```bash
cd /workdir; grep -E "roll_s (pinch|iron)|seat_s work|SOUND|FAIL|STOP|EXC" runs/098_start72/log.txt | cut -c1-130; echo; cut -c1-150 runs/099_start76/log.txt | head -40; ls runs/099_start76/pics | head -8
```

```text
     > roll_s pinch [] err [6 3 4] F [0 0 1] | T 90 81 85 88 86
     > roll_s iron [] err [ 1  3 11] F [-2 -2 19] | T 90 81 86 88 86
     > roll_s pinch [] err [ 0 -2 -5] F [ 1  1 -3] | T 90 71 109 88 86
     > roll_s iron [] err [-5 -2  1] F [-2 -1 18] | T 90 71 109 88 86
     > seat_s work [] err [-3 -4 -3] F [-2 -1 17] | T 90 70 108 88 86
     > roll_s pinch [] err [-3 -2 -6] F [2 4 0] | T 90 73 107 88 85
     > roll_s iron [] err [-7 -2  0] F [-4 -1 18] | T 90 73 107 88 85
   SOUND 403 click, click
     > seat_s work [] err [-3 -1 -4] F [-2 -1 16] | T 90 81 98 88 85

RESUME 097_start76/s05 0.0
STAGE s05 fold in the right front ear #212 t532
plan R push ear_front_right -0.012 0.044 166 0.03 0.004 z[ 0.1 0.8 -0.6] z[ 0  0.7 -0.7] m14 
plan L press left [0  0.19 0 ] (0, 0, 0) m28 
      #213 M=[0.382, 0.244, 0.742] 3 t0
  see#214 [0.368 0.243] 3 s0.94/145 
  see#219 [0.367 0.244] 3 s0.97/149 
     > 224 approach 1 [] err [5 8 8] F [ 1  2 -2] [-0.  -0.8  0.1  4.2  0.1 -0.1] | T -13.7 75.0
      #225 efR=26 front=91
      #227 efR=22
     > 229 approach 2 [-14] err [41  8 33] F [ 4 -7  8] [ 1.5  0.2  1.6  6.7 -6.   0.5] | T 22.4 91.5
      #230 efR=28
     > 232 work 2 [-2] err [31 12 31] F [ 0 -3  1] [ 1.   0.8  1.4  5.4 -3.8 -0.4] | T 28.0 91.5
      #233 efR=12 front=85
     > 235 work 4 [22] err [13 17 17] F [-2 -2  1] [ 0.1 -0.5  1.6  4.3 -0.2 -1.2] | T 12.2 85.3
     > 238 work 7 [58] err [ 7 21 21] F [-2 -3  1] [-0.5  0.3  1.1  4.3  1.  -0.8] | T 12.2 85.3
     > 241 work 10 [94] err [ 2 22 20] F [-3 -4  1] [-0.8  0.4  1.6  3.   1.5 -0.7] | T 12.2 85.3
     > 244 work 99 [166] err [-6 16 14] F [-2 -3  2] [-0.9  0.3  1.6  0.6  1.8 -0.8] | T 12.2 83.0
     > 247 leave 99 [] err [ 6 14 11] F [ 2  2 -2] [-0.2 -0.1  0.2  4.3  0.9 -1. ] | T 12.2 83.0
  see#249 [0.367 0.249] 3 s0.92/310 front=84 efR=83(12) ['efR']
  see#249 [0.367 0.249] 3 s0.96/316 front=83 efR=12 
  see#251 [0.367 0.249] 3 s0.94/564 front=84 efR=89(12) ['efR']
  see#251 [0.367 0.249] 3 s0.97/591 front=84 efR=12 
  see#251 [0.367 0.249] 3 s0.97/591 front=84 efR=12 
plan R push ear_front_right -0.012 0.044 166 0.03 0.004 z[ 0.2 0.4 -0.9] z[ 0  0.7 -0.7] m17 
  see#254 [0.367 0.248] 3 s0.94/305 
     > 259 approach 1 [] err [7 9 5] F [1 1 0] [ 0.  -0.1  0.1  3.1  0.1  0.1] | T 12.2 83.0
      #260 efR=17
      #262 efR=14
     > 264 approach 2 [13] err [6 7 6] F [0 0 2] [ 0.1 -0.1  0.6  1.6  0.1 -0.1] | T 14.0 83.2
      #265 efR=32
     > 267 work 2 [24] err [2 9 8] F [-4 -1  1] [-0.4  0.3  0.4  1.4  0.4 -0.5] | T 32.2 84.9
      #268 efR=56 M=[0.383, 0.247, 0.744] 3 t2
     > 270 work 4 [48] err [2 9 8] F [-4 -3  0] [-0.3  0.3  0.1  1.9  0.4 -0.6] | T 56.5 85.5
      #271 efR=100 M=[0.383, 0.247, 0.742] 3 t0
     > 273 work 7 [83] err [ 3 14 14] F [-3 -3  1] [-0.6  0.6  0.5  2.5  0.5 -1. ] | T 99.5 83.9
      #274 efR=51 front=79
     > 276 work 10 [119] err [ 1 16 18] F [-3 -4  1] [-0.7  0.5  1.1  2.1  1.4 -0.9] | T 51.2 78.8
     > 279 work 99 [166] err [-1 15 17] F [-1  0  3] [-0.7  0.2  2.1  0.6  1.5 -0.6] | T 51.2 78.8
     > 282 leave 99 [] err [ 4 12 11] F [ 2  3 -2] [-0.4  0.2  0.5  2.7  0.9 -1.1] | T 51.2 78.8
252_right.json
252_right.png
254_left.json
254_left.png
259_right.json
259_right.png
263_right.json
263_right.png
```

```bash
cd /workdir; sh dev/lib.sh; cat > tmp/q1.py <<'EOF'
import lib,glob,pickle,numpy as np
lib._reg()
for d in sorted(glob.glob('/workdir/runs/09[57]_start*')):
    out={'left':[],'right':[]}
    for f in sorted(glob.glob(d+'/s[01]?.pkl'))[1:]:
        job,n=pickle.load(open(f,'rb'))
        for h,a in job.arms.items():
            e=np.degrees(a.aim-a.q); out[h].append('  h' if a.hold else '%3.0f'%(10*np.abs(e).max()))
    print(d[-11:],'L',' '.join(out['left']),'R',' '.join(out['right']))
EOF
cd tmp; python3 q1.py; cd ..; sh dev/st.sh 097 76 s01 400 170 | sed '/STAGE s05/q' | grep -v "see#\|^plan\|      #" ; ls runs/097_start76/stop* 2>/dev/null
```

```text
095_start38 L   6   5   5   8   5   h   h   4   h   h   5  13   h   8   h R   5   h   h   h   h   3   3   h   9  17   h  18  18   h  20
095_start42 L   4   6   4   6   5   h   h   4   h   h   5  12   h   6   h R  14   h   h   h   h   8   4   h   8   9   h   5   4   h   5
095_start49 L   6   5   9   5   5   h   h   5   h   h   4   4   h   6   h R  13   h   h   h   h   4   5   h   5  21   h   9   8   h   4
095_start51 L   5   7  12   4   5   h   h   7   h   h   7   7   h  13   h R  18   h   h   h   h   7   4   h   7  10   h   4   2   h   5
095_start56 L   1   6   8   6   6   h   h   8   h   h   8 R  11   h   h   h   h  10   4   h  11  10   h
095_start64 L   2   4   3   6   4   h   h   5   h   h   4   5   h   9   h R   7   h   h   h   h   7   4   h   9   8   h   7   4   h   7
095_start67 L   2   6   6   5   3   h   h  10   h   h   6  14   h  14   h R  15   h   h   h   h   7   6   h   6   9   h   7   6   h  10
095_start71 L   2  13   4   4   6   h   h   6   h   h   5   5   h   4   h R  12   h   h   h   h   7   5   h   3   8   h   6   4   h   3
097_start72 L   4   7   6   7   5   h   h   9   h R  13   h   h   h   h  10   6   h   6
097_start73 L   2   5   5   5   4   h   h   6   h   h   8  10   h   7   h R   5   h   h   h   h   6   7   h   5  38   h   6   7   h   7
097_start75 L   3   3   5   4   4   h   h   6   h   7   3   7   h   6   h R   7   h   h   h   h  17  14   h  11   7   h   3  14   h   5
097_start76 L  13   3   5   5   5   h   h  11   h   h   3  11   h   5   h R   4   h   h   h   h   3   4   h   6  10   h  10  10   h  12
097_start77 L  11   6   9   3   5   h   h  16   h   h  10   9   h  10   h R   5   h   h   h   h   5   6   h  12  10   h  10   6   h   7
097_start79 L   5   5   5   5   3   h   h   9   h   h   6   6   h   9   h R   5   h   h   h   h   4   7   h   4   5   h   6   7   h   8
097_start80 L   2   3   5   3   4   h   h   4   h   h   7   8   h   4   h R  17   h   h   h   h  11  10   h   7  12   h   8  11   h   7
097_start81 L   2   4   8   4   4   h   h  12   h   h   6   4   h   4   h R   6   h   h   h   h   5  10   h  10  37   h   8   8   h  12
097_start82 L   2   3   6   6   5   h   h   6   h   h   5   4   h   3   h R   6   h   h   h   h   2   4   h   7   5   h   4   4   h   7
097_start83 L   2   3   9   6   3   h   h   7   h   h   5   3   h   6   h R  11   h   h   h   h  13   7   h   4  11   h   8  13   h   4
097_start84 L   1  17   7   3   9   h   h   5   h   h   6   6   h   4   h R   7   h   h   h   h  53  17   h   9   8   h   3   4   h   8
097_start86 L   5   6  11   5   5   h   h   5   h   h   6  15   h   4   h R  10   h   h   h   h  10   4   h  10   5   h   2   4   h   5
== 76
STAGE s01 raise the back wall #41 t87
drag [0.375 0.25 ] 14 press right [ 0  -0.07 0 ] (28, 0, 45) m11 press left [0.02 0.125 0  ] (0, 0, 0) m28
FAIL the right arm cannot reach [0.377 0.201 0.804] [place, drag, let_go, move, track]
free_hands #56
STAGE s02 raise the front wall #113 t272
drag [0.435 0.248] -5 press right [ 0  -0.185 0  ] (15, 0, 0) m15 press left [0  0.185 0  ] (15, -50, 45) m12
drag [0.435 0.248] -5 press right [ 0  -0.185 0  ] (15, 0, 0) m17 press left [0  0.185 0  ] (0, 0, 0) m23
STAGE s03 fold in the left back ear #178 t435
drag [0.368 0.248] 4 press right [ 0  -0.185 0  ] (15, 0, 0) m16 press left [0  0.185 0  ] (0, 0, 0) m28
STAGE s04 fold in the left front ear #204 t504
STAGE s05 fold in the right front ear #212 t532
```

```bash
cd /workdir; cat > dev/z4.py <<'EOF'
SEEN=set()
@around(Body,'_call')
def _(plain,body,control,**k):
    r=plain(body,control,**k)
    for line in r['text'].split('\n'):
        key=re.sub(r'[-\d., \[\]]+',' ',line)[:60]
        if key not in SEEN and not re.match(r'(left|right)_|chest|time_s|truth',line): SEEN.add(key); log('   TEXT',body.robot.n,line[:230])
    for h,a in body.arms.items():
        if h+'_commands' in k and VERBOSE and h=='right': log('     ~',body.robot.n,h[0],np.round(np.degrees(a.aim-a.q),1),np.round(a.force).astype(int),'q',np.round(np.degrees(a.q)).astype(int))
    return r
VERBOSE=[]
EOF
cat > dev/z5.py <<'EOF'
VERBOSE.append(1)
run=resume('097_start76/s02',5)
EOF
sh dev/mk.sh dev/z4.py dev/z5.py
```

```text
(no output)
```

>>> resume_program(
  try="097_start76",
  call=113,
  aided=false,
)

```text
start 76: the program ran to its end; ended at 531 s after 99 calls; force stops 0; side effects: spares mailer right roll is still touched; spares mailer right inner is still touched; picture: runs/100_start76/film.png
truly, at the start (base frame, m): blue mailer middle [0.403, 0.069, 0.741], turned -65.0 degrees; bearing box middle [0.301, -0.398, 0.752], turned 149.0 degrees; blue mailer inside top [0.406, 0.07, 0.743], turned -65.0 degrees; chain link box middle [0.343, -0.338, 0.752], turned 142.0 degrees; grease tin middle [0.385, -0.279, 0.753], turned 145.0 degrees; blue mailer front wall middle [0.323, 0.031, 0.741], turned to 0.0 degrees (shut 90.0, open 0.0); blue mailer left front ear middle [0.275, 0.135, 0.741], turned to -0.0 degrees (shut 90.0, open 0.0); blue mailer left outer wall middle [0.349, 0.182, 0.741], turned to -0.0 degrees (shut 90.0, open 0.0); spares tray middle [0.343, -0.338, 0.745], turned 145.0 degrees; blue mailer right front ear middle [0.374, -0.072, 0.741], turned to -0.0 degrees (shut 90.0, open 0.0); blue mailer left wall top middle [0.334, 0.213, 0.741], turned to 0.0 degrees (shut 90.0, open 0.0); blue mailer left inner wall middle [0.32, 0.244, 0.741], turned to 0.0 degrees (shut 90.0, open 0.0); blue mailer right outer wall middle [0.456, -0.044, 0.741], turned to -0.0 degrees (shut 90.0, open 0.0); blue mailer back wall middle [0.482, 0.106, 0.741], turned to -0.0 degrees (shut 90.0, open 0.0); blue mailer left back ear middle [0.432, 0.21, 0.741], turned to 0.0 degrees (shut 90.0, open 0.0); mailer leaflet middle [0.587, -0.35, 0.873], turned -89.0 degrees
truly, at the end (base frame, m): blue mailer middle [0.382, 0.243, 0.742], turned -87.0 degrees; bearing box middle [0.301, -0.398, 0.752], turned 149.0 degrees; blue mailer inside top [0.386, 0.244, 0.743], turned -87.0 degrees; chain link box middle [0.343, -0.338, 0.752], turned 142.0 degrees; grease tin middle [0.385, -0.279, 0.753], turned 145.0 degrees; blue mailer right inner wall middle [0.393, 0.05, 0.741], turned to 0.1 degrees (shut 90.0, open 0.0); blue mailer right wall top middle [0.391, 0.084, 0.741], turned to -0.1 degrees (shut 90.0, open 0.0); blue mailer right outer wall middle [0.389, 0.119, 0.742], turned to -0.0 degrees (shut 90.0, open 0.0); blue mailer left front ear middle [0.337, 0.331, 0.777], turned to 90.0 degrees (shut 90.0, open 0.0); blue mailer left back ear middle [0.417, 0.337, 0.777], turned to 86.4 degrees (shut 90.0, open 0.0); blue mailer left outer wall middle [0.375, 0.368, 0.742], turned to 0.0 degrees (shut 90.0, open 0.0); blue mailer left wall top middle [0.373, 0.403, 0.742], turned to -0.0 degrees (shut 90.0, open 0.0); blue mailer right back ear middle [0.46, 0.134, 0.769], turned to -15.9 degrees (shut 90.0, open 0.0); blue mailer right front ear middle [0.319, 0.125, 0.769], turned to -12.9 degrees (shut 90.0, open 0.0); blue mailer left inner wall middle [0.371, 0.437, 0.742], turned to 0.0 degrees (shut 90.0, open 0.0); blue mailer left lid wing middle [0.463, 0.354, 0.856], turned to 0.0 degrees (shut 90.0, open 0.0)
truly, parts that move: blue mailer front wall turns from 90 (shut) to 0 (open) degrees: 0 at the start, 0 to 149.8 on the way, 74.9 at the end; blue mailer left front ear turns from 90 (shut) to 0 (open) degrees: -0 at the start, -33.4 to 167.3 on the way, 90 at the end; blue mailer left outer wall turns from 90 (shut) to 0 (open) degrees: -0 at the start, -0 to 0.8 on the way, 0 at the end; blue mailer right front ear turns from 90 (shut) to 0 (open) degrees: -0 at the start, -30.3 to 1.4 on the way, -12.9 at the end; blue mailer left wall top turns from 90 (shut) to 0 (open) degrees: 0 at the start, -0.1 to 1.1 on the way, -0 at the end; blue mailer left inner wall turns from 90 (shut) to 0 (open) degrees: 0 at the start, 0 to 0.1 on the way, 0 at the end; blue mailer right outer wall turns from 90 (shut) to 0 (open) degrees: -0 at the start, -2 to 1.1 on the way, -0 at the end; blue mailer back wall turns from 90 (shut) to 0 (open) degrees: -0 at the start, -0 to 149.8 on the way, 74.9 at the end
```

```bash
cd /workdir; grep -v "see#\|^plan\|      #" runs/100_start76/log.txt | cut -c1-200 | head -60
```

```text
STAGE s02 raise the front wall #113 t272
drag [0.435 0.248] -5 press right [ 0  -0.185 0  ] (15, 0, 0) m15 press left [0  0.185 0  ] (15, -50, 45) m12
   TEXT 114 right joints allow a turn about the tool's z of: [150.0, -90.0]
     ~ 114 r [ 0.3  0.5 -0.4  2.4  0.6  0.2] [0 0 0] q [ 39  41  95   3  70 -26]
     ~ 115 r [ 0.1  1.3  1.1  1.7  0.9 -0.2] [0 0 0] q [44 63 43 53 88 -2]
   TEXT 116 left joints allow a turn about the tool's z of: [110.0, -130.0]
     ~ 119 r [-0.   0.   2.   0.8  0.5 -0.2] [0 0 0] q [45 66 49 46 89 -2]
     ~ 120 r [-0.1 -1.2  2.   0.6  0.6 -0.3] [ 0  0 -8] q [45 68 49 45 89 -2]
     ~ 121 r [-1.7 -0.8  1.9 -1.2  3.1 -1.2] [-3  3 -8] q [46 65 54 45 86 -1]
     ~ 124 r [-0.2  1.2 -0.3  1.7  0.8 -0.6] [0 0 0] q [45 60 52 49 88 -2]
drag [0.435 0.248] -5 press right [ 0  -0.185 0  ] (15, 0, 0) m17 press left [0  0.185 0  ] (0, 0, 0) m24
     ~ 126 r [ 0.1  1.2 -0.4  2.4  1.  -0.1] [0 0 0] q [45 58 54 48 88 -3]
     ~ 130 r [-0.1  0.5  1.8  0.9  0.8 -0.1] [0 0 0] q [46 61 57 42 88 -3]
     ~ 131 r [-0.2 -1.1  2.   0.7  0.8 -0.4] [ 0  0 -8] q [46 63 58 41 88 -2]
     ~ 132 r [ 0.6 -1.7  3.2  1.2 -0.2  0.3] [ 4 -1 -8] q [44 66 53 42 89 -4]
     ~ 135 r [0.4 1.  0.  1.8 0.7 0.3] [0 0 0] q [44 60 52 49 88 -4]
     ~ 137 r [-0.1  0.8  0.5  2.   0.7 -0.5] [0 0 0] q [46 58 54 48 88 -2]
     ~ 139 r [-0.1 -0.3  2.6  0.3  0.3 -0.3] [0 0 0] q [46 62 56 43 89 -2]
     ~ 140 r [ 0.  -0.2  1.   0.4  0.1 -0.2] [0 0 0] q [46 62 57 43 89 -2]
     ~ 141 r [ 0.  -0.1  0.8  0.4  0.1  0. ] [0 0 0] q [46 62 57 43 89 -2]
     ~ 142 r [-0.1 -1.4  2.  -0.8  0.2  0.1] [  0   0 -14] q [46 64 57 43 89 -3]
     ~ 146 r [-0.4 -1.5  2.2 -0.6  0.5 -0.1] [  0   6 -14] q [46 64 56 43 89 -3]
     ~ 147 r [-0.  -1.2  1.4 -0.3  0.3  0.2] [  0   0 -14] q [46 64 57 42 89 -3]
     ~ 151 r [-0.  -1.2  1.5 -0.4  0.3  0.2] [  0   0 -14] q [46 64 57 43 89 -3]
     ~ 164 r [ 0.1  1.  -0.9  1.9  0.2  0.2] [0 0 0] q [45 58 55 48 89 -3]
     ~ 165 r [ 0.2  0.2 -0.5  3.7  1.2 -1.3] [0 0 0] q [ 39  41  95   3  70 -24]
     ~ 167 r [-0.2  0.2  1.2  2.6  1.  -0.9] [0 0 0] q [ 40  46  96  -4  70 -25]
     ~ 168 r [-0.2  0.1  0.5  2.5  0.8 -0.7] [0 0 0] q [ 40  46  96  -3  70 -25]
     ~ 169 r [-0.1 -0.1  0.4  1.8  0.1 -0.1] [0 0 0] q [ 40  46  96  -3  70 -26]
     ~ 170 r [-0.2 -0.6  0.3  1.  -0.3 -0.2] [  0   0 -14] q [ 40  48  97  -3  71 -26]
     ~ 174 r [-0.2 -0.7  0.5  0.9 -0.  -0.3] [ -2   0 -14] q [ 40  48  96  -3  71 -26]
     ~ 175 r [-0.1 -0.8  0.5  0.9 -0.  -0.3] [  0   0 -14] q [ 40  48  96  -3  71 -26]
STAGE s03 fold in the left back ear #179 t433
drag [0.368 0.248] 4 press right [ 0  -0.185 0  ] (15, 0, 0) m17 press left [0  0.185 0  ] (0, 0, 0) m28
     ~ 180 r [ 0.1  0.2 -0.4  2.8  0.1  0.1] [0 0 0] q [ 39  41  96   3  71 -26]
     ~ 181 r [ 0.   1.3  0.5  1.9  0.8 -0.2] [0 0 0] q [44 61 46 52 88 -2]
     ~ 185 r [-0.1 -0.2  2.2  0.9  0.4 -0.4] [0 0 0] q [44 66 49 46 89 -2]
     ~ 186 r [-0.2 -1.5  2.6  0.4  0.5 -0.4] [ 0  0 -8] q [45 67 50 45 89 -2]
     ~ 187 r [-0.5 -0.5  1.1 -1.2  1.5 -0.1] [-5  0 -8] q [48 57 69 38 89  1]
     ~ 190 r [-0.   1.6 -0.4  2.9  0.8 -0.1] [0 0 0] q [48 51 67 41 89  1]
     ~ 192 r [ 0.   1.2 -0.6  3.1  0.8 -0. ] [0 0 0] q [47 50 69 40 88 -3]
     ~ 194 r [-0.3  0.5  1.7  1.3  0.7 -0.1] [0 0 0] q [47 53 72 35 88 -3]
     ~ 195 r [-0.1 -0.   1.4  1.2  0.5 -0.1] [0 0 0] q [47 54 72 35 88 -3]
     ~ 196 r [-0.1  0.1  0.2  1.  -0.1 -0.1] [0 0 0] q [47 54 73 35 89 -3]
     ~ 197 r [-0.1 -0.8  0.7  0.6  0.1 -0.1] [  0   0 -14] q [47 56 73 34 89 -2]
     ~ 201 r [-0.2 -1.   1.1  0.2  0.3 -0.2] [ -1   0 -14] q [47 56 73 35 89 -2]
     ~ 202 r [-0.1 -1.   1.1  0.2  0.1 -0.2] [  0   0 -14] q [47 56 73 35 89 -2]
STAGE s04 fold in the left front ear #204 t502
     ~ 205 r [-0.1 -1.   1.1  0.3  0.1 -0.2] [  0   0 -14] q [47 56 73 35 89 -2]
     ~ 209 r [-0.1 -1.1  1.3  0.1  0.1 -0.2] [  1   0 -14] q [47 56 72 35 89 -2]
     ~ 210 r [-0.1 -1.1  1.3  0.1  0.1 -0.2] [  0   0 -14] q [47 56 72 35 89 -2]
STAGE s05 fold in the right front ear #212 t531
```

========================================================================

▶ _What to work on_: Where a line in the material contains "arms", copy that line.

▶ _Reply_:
        for h,a in job.arms.items():
    for h,a in body.arms.items():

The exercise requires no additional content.